Sragen (2017).  Pemerintah Daerah Kabupaten Sragen bersama Forum Kerukunan Umat Beragama, Kantor Kementerian Agama Sragen, Polres Sragen, Komando Resor Militer 074/Warastratama Komando Distrik Militer 0725/Sragen, Ormas serta Umat Lintas Agama Sekabupaten Sragen, Rabu, 6 September 2017. Mengadakan Deklarasi Forum Kerukunan Umat Beragama (FKUB) dan Ormas serta Umat Lintas Agama Sekabupaten Sragen untuk Menjaga Persatuan & Kesatuan Bangsa Dalam Menyikapi Tragedi Kemanusiaan Rohingnya Myanmar.

Dalam keteranganya Ketua Dewan Pimpinan Daerah Lembaga Dakwah Islam Indonesia (DPD LDII) Kab Sragen, Jawa Tengah, H Sumarsono, SE, MM (Juga pengurus FKUB & MUI).
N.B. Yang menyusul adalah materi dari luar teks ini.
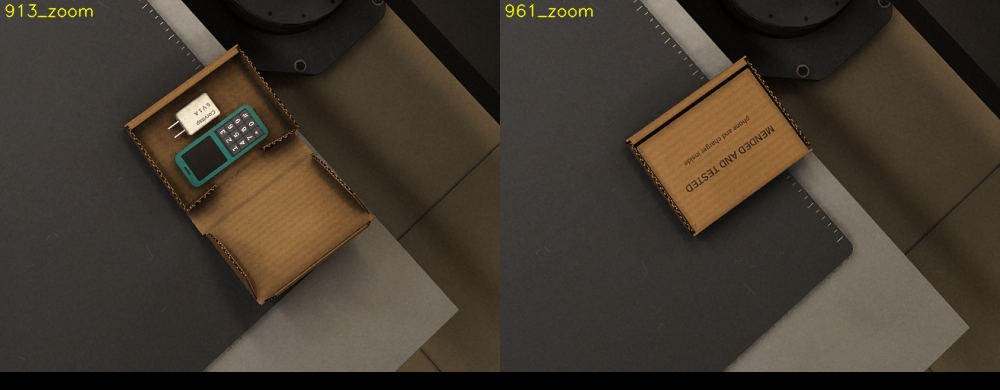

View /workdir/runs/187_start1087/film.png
Pembacaan Deklarasi Forum Kerukunan Umat Beragama (FKUB) dan Ormas serta Umat Lintas Agama Sekabupaten Sragen oleh Ketua FKUB KH Moecthingudin, B.Sc, yang berisi ;

  1. Tragedi Rohingya sesungguhnya bukan peristiwa kebencian antar pemeluk agama, tapi peristiwa tragedi kemanusiaan yang penyebabnya sangat kompleks di antara kompetisi soal ekonomi, politik dan lain-lain antar etnik di Myanmar.
  2. Perasaan Solidaritas Kemanusiaan Warga Bangsa Indonesia terhadap tragedi tersebut jangan sampai justru melahirkan sikap dan tindakan negatif, misalnya kebencian terhadap pemeluk agama Buddha di Indonesia maupun merusak properti yang berkaitan dengan agama tersebut.
  3. Terkait rencana aksi damai di candi borobudur yang akan dilaksanakan pada tanggal 8 September 2017 perlu kita sadari bahwa sesungguhnya candi borobudur adalah cagar budaya yang diakui internasional, karenanya harus dijaga oleh semua Warga Negara Indonesia
  4. Bahwa Forum Kerukunan Umat Beragama Kabupaten Sragen Mendukung Pemerintah dalam mensikapi Tragedi Kemanusiaan Etnik Rohingya di Myanmar dan upaya aparat keamanan yang berdasarkan Undang-undang tidak akan mengizinkan aksi damai di sekitaran candi borobudur.
  5. Bahwa Forum Kerukunan Umat Beragama (FKUB) Kabupaten Sragen Bersama kami dan Ormas Keagamaan serta Umat Lintas Agama Kabupaten Sragen yang hadir dalam Deklarasi ini siap untuk Menjaga Persatuan dan Kesatuan Bangsa dengan wujud tidak akan mengikuti aksi damai di kawasan candi borobudur.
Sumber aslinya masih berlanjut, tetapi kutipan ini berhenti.